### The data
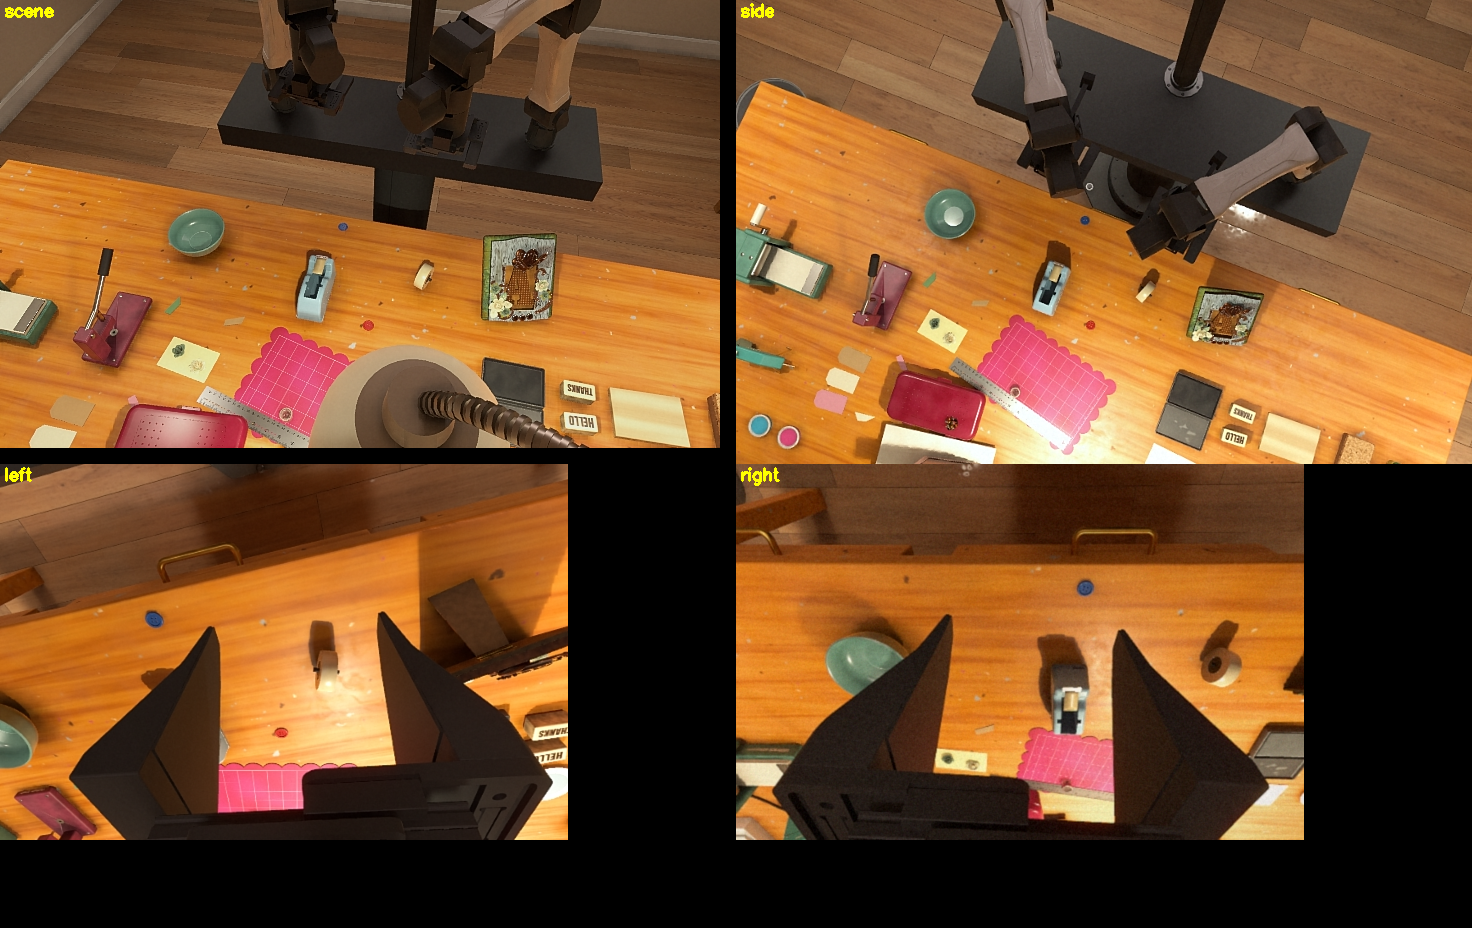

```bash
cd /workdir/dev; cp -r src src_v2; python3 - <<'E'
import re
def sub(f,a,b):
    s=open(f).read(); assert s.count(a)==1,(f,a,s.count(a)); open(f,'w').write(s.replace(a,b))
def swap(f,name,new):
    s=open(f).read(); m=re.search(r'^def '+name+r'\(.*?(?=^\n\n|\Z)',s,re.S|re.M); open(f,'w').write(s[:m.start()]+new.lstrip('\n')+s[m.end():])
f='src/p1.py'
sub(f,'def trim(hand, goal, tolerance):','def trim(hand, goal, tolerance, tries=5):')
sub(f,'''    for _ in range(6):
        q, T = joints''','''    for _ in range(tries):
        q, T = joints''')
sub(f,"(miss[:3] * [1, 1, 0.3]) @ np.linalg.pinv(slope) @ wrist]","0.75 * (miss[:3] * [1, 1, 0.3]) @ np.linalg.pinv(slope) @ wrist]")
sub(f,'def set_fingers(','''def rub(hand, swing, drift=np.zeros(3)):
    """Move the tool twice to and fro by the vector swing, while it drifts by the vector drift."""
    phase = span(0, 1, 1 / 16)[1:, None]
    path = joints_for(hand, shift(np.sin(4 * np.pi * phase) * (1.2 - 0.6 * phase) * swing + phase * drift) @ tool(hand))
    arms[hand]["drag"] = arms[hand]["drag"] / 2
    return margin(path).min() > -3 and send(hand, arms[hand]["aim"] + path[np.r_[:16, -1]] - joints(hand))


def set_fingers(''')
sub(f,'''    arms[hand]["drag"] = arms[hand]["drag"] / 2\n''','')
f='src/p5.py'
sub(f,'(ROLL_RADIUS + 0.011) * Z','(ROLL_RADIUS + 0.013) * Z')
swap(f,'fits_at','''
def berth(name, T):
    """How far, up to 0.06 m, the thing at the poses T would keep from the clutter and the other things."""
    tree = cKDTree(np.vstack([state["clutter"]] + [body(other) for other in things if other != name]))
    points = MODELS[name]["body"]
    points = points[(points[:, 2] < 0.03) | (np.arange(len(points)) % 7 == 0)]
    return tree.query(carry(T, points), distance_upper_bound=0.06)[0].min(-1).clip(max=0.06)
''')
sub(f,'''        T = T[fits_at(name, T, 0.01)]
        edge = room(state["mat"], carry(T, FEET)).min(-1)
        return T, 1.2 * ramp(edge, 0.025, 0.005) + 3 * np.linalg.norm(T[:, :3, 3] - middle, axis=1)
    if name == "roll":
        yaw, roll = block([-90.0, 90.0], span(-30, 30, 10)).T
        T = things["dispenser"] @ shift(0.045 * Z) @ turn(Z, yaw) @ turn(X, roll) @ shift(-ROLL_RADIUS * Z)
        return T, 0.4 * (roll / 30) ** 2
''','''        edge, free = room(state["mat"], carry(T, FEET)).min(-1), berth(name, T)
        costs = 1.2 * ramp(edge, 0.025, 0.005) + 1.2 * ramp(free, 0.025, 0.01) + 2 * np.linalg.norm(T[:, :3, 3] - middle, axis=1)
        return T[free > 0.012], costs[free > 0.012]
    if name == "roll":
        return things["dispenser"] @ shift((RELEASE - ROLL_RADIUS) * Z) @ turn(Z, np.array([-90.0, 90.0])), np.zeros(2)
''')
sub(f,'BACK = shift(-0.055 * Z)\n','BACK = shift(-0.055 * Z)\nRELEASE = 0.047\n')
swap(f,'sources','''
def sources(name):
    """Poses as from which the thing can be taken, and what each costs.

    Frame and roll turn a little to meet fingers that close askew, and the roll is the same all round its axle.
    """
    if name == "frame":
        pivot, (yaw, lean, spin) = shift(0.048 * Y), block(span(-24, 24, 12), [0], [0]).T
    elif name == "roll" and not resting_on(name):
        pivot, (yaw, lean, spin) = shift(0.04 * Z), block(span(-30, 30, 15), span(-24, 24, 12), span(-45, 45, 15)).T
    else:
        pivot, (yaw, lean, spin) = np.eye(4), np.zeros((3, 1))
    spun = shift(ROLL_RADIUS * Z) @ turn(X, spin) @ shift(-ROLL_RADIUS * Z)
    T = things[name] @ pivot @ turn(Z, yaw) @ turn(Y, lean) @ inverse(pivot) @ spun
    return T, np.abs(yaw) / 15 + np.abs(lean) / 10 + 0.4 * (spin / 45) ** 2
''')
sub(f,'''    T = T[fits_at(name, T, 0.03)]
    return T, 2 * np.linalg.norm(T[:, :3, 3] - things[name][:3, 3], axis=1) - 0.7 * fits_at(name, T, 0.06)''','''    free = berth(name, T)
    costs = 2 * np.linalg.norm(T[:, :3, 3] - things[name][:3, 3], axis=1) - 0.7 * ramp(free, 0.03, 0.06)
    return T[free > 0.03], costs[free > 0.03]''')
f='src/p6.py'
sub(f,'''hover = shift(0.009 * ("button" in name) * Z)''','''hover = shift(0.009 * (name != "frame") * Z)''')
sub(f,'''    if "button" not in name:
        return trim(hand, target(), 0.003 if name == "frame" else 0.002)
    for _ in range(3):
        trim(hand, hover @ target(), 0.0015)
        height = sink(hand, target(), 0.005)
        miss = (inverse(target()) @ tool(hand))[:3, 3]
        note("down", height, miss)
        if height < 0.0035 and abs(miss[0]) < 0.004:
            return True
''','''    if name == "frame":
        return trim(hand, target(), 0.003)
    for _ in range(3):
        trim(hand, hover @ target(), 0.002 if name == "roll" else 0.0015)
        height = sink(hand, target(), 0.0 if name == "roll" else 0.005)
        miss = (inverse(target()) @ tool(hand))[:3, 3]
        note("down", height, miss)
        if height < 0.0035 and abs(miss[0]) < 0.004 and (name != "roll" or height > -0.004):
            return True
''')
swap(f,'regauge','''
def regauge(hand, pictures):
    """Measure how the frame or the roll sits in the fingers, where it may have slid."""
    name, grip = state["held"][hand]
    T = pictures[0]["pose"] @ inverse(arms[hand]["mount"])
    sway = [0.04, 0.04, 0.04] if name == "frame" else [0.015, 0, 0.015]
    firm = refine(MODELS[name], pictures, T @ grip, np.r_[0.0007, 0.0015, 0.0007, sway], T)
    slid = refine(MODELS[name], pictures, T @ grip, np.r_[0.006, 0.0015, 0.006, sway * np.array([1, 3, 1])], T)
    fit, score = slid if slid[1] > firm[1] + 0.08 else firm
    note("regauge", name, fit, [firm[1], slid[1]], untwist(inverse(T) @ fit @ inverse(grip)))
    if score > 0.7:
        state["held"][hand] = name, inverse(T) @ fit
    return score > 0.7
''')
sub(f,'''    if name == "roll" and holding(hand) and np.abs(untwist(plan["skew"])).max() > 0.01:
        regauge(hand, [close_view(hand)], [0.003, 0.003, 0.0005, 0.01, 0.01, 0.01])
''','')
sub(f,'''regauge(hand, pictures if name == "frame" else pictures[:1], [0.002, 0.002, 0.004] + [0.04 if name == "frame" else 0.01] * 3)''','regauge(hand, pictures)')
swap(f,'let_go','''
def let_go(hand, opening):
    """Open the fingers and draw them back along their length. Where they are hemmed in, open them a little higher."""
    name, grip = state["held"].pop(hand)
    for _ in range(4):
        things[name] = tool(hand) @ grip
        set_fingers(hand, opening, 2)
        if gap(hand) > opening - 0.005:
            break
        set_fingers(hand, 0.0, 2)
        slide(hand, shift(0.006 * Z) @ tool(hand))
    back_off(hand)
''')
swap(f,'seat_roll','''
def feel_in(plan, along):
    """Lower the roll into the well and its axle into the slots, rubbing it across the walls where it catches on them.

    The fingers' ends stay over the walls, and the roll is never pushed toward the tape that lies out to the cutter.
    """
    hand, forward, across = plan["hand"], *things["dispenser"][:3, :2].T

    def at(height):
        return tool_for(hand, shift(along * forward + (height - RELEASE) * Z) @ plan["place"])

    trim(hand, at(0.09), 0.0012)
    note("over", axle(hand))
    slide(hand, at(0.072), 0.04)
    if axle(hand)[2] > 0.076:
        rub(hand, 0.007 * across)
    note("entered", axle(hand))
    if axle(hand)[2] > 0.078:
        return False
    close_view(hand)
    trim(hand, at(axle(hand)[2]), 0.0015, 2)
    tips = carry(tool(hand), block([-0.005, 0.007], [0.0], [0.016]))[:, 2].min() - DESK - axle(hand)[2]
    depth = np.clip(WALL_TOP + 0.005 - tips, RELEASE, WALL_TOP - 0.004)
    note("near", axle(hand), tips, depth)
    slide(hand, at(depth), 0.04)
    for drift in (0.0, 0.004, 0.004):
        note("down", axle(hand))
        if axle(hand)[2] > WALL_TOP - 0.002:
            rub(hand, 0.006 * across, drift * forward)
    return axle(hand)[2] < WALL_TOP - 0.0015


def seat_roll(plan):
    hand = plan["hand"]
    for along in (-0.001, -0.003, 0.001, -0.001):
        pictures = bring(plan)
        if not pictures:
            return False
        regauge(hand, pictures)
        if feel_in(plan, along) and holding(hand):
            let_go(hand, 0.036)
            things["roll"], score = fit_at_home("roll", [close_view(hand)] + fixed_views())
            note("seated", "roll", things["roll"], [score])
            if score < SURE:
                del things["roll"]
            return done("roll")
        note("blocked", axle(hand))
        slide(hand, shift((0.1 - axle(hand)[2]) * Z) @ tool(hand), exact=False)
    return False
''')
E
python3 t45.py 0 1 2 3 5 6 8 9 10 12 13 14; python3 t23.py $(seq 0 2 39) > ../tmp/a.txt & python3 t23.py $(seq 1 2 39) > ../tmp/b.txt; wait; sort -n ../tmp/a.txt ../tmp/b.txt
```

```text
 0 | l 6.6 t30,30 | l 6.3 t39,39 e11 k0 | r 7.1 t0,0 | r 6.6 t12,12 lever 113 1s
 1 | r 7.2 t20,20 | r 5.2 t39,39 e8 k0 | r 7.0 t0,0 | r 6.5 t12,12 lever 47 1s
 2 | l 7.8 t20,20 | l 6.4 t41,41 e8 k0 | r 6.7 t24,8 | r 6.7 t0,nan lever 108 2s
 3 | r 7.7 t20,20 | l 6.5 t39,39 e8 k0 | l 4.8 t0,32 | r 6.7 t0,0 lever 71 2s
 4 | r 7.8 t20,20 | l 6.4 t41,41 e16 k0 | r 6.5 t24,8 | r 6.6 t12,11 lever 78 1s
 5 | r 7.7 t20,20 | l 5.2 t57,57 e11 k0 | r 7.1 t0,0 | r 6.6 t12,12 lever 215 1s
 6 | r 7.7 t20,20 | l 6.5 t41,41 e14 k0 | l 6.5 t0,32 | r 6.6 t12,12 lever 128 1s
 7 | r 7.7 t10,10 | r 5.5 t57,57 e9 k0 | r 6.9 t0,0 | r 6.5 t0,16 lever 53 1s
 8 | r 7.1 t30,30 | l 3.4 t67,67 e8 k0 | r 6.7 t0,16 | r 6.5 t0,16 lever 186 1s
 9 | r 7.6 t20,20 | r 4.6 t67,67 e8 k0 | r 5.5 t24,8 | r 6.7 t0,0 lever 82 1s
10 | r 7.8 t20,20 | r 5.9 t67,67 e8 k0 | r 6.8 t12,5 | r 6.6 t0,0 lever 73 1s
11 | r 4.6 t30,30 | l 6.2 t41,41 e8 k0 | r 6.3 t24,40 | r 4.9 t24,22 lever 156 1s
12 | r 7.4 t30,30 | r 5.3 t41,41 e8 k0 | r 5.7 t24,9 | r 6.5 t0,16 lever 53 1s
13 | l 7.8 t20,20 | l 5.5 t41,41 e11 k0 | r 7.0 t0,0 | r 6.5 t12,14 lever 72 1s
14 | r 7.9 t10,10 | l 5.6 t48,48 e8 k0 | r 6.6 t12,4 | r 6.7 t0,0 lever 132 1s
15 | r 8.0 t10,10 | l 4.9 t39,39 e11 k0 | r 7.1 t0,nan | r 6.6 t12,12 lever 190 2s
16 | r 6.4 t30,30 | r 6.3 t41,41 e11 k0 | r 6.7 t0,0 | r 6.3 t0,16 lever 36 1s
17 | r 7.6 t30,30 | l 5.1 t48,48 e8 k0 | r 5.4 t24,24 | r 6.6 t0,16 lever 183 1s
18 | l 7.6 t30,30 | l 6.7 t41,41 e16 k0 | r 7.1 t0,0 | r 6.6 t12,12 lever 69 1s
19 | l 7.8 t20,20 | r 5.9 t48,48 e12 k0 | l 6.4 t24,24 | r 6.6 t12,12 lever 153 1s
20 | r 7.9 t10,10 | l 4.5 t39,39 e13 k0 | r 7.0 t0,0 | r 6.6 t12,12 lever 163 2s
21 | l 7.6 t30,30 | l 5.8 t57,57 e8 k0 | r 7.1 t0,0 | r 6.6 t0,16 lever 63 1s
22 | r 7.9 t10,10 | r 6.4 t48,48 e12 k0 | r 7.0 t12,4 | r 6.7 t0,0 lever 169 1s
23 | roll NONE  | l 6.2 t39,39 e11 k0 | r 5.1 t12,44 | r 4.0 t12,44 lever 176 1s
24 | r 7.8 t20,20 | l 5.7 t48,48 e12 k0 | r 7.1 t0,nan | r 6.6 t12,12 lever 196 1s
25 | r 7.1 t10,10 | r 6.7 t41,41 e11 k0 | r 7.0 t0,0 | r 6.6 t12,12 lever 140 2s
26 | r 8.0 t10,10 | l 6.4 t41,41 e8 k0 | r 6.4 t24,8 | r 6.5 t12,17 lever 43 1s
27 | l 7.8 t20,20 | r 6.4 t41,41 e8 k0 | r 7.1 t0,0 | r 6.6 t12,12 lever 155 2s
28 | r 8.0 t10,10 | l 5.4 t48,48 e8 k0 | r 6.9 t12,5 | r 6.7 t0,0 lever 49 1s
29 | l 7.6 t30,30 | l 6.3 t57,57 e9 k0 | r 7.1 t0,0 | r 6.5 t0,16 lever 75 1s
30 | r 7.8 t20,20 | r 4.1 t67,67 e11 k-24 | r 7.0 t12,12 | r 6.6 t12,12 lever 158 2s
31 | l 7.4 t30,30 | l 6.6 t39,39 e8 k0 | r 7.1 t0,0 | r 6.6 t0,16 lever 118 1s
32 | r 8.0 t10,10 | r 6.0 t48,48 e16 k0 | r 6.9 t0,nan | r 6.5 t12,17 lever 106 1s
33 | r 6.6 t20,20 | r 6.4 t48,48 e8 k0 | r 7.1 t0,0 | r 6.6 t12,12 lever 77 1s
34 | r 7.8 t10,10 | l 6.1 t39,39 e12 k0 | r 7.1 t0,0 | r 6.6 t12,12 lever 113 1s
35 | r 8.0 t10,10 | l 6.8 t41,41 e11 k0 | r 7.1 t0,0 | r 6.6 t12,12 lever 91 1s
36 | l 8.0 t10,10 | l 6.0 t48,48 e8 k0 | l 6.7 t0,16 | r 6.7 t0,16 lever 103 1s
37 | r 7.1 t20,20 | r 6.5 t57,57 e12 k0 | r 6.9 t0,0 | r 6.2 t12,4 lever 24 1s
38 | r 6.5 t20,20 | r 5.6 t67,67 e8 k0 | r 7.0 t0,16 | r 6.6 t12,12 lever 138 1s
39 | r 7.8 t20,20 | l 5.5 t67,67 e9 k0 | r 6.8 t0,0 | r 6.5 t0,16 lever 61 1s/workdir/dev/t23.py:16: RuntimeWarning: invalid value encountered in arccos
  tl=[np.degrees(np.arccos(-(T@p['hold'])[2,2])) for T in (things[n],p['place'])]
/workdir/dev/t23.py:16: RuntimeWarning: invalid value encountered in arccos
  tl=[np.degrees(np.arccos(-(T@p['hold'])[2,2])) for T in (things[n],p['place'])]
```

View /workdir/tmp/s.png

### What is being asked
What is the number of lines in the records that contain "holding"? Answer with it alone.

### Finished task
2